A disadvantage of some polyolefins is their relatively low toughness, which limits the scope of their applications. This is even more pronounced for mixtures of these polymers whose mechanical properties are so low that they are not of practical use. In this case there is another negative factor - mutual immiscibility resulting from the laws of thermodynamics of polymer mixtures. On the other hand, a suitably compatible blend of these polymers may exhibit high toughness while maintaining a balanced complex of other utility properties. Compatibility means a process leading to an increase in the interfacial adhesion of immiscible polymer components and thus to an improvement of the mechanical characteristics of the material, in particular the toughness. In connection with the increasing requirements for plastic waste recycling, this issue has recently been the subject of intensive research. Existing compatibilization processes use either an additive process based on the incorporation of suitable ethylene-propylene copolymers (eg according to DE 28 49 114, US 4,319,005 or US 4,567,847) or a reactive process in which free radicals (chemically or by radiation) initiating crosslinking or grafting reactions of macromolecules, as reported, for example, by Yu et al. (J. Appl. Pol. Sci., Vol. 52, 99-105; 1994).

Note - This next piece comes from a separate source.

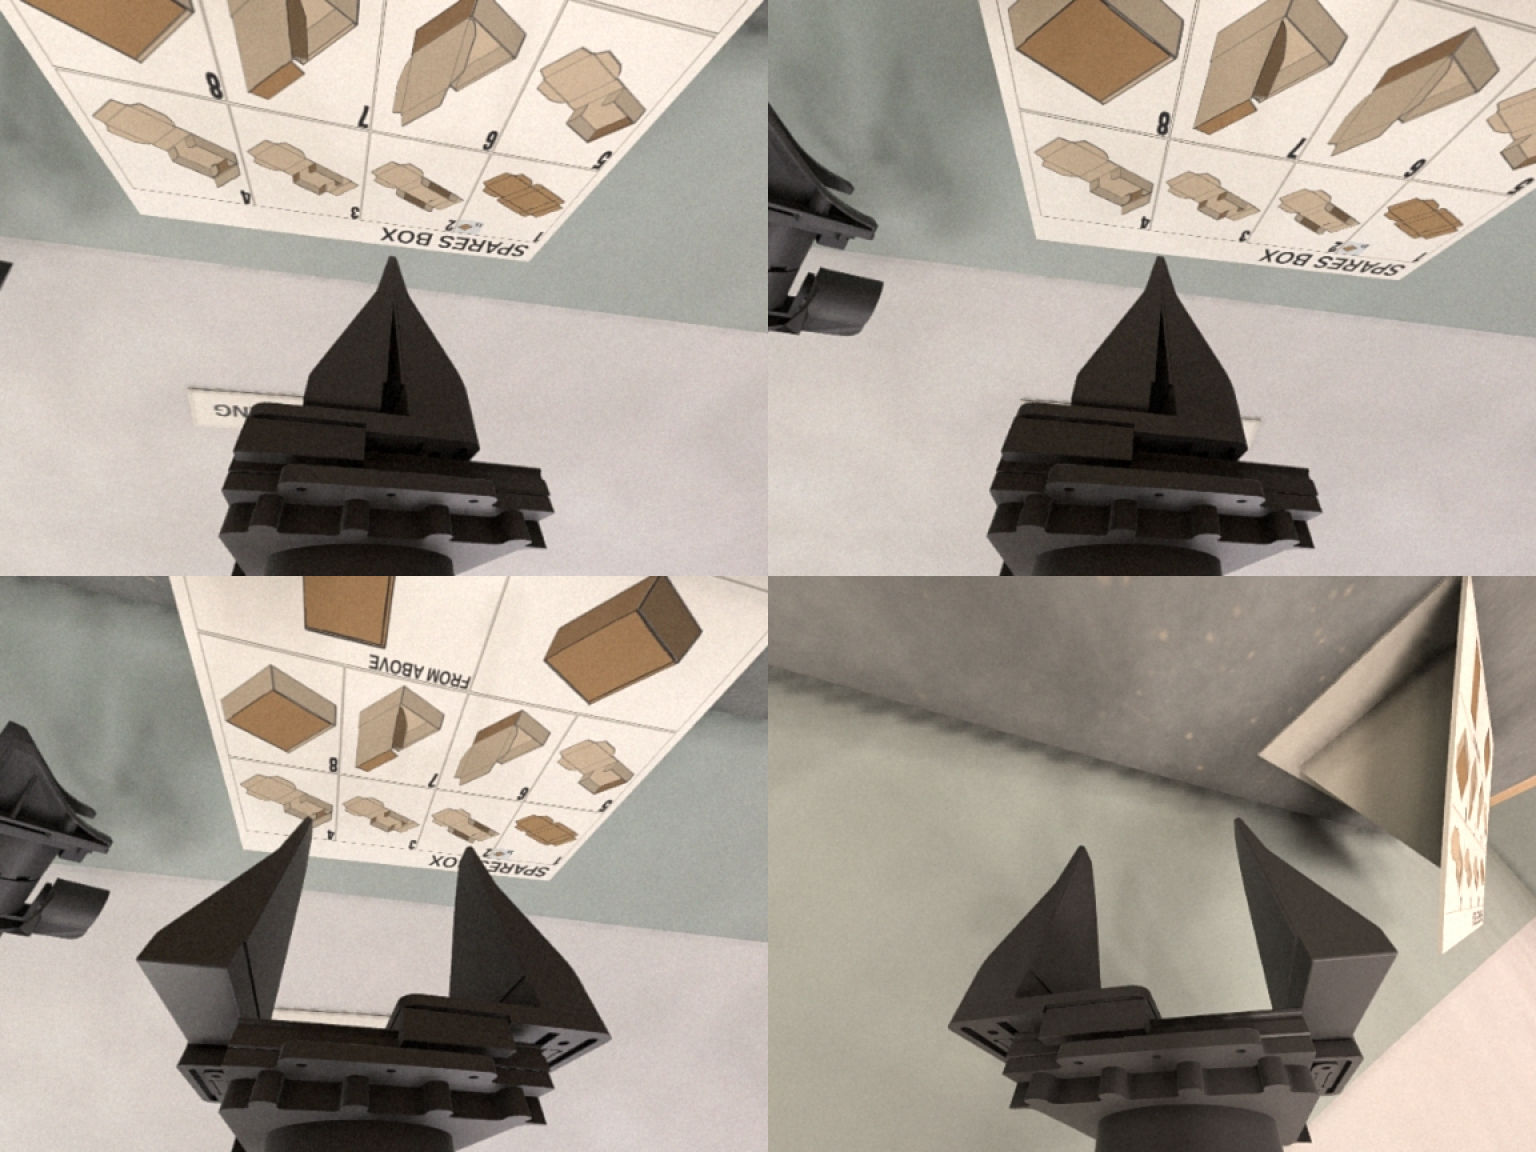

The disadvantage of existing additive processes is the rather high concentration of compatibilizers accompanied by a decrease in the stiffness of the material - which is unfavorable for many applications. The reactive process does not have a negative effect on the stiffness of the polymer blend, but it significantly deteriorates its processing properties.

It has been found that a combined additive-reactive process based on peroxidically initiated radical reactions of low molecular weight polybutadiene with polyolefins results in a material of high toughness while maintaining sufficient stiffness, while having appropriate rheological behavior under processing conditions. The concentration of compatibilizer required to achieve the desired properties is substantially lower than the amounts of ethylene-propylene copolymers commonly used. Furthermore, it has been found that the modifying efficiency of radical reactions of low molecular weight polybutadiene with polyolefins is synergistically enhanced by the presence of an ethylene-propylene elastomeric copolymer in the mixture.

SUMMARY OF THE INVENTION

The present invention provides a tough polyolefin-based thermoplastic material consisting of 75 to 99% polyolefin component composed of polyethylene and polypropylene and 1 to 25% modification component composed of liquid polybutadiene and organic peroxide. The modification component according to the invention consists of liquid polybutadiene having an average molecular weight of 500 to 10,000 g / mol and an alkyl peroxide or acyl peroxide, or a mixture of alkyl peroxide and acyl peroxide. Further, the modifying component may comprise liquid polybutadiene having an average molecular weight of 500 to 10,000 g / mol and an ethylene-propylene elastomeric copolymer in a weight ratio of 10: 1 to 1:10 and an alkylperoxide or acylperoxide, or a mixture of alkylperoxide and acylperoxide. The content of alkyl peroxide or acyl peroxide, or a mixture of alkyl peroxide and acyl peroxide, is in the range of 0.025 to 2.5%. The polyolefinic component of the tough thermoplastic material of the present invention is preferably a low density polyethylene, or a medium density polyethylene, or a high density polyethylene, or polypropylene, and may further be a binary, ternary or quaternary blend comprising a low density polyethylene, medium density polyethylene, high density polyethylene, . The toughened thermoplastic material of the invention preferably further comprises an inorganic filler in an amount of up to 100 parts by weight per 100 parts by weight of all polymeric components of the material. The advantages of the polymeric material of the invention are illustrated in the following examples.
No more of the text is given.